Más árboles cubiertos por una densa capa de nieve y carteles con propagandas, se mostraban ante sus ojos, meciéndolo hasta conseguir dormirlo en pocos minutos.
Sus ojos se despegaron cuando el auto dio con un bache que casi lo hizo pegar la cabeza al techo si no fuese por el cinturón de seguridad. Asustado e impresionado por el casi golpe, miró hacia Atalié, quien conducía pegada al manubrio y con la vista empequeñecida, como si buscase ver mejor de lo que lo veía.
—¿Qué sucede? —pensó lo peor, desde que se habían quedado varados, hasta que se habían agotado la gasolina. Ahogó un suspiro cuando ella negó con un gesto de que no había problema.
—Un bache de nieve, nada de lo que preocuparse. Yo creo que estamos cerca, ¿Tú qué crees? —por la ventanilla que estaba más empanada de cuando se había dormido, intentó distinguir algo que le dijera llegamos, sin embargo, sólo logró ver una casa de buen tamaño, demasiado decorada y con luces que parecía que iba a explotar. Prontamente comprendió que ésa era la señal que buscaba.
Una diminuta sonrisa dibujó en su boca y volvió la mirada hacia su novia.
—Llegamos —inmediatamente, Atalié buscó un sitio en el que estacionarse y que no obstaculizara el pasaje por esa calle. Suspiró cuando el motor se apagó.
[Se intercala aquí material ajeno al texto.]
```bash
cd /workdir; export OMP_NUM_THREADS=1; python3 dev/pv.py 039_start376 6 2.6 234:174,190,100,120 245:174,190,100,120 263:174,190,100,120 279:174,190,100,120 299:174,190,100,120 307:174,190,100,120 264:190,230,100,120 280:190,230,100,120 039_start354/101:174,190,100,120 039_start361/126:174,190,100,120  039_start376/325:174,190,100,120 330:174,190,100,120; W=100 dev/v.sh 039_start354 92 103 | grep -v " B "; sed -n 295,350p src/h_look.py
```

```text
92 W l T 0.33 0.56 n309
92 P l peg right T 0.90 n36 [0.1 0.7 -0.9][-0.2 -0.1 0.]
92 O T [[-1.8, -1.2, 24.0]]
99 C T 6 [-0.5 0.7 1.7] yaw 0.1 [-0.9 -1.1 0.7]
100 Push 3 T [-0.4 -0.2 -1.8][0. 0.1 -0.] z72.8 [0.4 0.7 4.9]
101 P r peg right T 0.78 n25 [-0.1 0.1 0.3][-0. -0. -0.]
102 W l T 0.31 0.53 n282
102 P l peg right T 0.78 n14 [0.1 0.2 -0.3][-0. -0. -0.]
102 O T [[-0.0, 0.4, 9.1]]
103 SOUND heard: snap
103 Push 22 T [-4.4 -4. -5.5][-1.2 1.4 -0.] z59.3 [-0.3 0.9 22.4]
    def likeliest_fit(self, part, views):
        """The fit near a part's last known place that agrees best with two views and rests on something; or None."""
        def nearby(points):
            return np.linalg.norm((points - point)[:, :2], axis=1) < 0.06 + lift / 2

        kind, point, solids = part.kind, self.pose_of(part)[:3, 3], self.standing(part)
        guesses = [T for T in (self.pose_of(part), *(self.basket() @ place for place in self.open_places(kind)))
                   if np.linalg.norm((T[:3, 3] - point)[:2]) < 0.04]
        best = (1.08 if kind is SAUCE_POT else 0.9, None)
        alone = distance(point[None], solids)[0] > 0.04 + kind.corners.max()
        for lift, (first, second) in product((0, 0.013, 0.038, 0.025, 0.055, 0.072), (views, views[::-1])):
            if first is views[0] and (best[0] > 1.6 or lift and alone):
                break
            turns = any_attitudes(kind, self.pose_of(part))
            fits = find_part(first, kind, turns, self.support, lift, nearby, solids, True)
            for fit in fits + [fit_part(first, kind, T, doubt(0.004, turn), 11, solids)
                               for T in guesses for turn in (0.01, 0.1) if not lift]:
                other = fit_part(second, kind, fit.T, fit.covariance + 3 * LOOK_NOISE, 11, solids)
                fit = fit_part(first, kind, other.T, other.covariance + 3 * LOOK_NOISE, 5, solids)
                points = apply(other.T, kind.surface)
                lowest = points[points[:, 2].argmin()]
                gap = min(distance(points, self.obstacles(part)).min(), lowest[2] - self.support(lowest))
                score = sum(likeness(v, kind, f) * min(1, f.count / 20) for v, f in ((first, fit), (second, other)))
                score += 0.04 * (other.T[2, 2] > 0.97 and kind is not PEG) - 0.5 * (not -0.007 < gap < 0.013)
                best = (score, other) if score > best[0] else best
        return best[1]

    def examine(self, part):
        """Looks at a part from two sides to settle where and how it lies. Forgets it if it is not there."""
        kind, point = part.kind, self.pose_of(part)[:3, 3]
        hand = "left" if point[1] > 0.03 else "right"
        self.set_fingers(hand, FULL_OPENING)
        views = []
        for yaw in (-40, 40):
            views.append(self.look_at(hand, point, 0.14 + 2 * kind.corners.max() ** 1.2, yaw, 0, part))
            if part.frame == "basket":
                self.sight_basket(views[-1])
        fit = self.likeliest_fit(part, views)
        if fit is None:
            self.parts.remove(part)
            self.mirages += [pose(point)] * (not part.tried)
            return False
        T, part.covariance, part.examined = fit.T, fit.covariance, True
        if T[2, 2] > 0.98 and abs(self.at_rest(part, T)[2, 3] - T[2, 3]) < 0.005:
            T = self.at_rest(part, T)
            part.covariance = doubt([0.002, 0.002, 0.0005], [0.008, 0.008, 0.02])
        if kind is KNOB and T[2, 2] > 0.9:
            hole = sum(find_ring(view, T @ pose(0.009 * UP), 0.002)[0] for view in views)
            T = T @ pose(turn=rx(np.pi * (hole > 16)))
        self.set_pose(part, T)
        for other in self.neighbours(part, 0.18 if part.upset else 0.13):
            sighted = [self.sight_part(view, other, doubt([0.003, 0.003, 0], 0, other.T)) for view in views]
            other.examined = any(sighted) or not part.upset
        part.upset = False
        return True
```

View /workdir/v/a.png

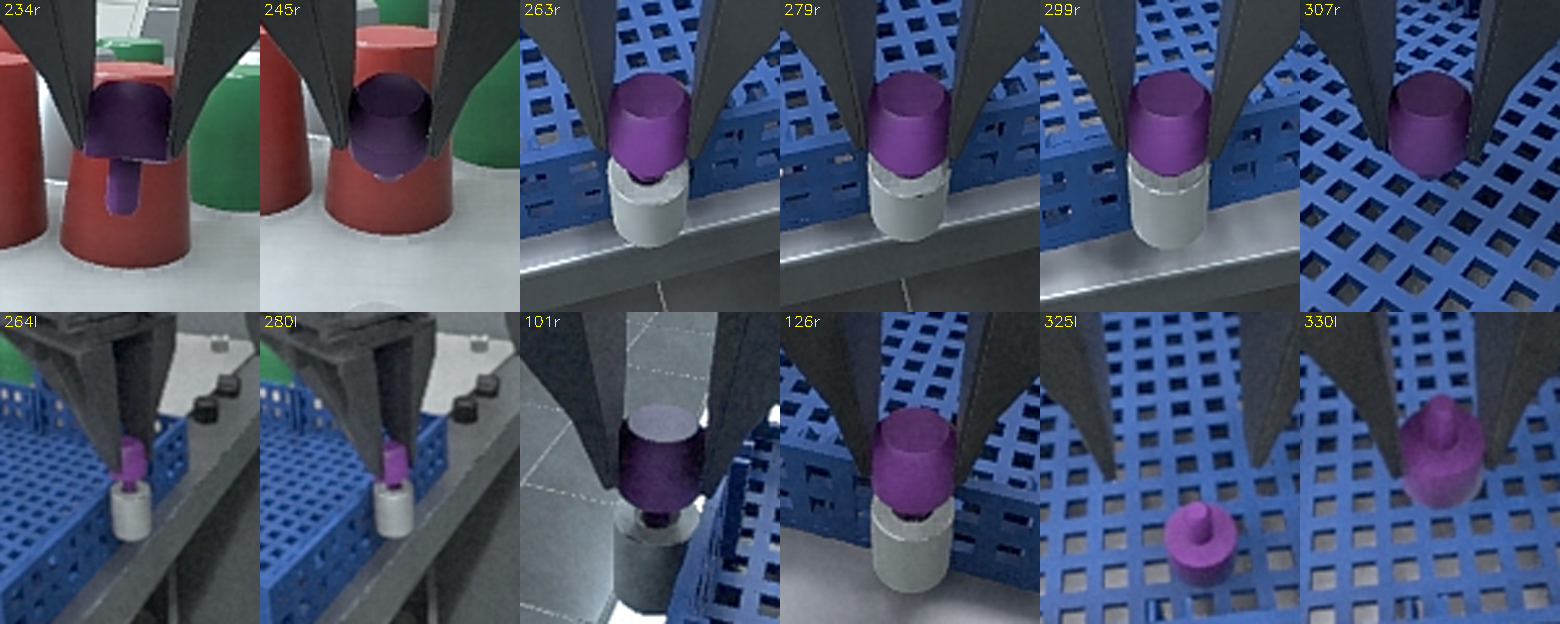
—¿Estás nervioso? No te preocupes, yo estoy contigo —tomó una de sus manos y la llevó a sus labios, donde la besó para luego recostar el rostro contra la palma.
—Son nervios buenos, quiero creer. ¿Y tú, no estás nerviosa, ansiosa, emocionada o aterrada? —se le hacía difícil saberla tan tranquila, como si conocer a los padres de su novio fuese lo más casual del mundo y que se le diera de maravilla. Tal vez eran sus percepciones las que lo hacían ser un paranoico y que sí era de lo más normal presentar a su novia a su familia. Pero no era cualquier familia, era su familia.
—Un poquito, pero estoy convencida de que todo saldrá bien —quería contagiarse de su optimismo natural, pero no lo conseguía, como siempre fracasaba en el intento.
—Vamos que hace frío —asintió, sólo para quitarse los nervios del estómago y enfrentar a su familia.
Salieron del auto justo cuando una tormenta de nieve azotaba la intemperie, obligándolos a ir rápido hacia el porche. Ahí, tomó su mano como acto-reflejo y tocó el timbre.
—Aquí vamos —dio una última respiración, una milésima antes de que la puerta se abriera y los recibiera Don José.
—¡Por Jesús bendito, si es el pequeño Ioan! —el hombre los saludó con su español tan arraigado y una sonrisa que iba de oreja a oreja. Diago esbozó una mueca de disgusto, mientras que su novia esbozaba una sonrisa radiante y se lanzaba a abrazar a José.
—¡Mucho gusto! Soy Atalié, la no... —la interrumpió el fuerte gritó que emitió el hombre.
—¡Elisa, tu hijo ya está acá! —Diago sintió temblar sus tímpanos por el grito y sus piernas por los nervios.
Atalié le agarró de la mano más fuerte para reconfortarlo y se acercó a la altura de su oído para murmurarle palabras de apoyo.
—Tranquilo, querido. Todo está saliendo de maravilla —eso quería creer.
Cuando José volvió su atención a ellos, los hizo entrar a la casa alegando que hacía mucho frío afuera. Al entrar, Atalié se sintió en el Polo Norte; Diago en Colombia. Los sentimientos y la nostalgia se mezclaron entre sí al encontrarse de pie en medio de esa salita cálida, acogedora, muy contraria a las escasas temperaturas de la intemperie o a la blancura de las calles austríacas.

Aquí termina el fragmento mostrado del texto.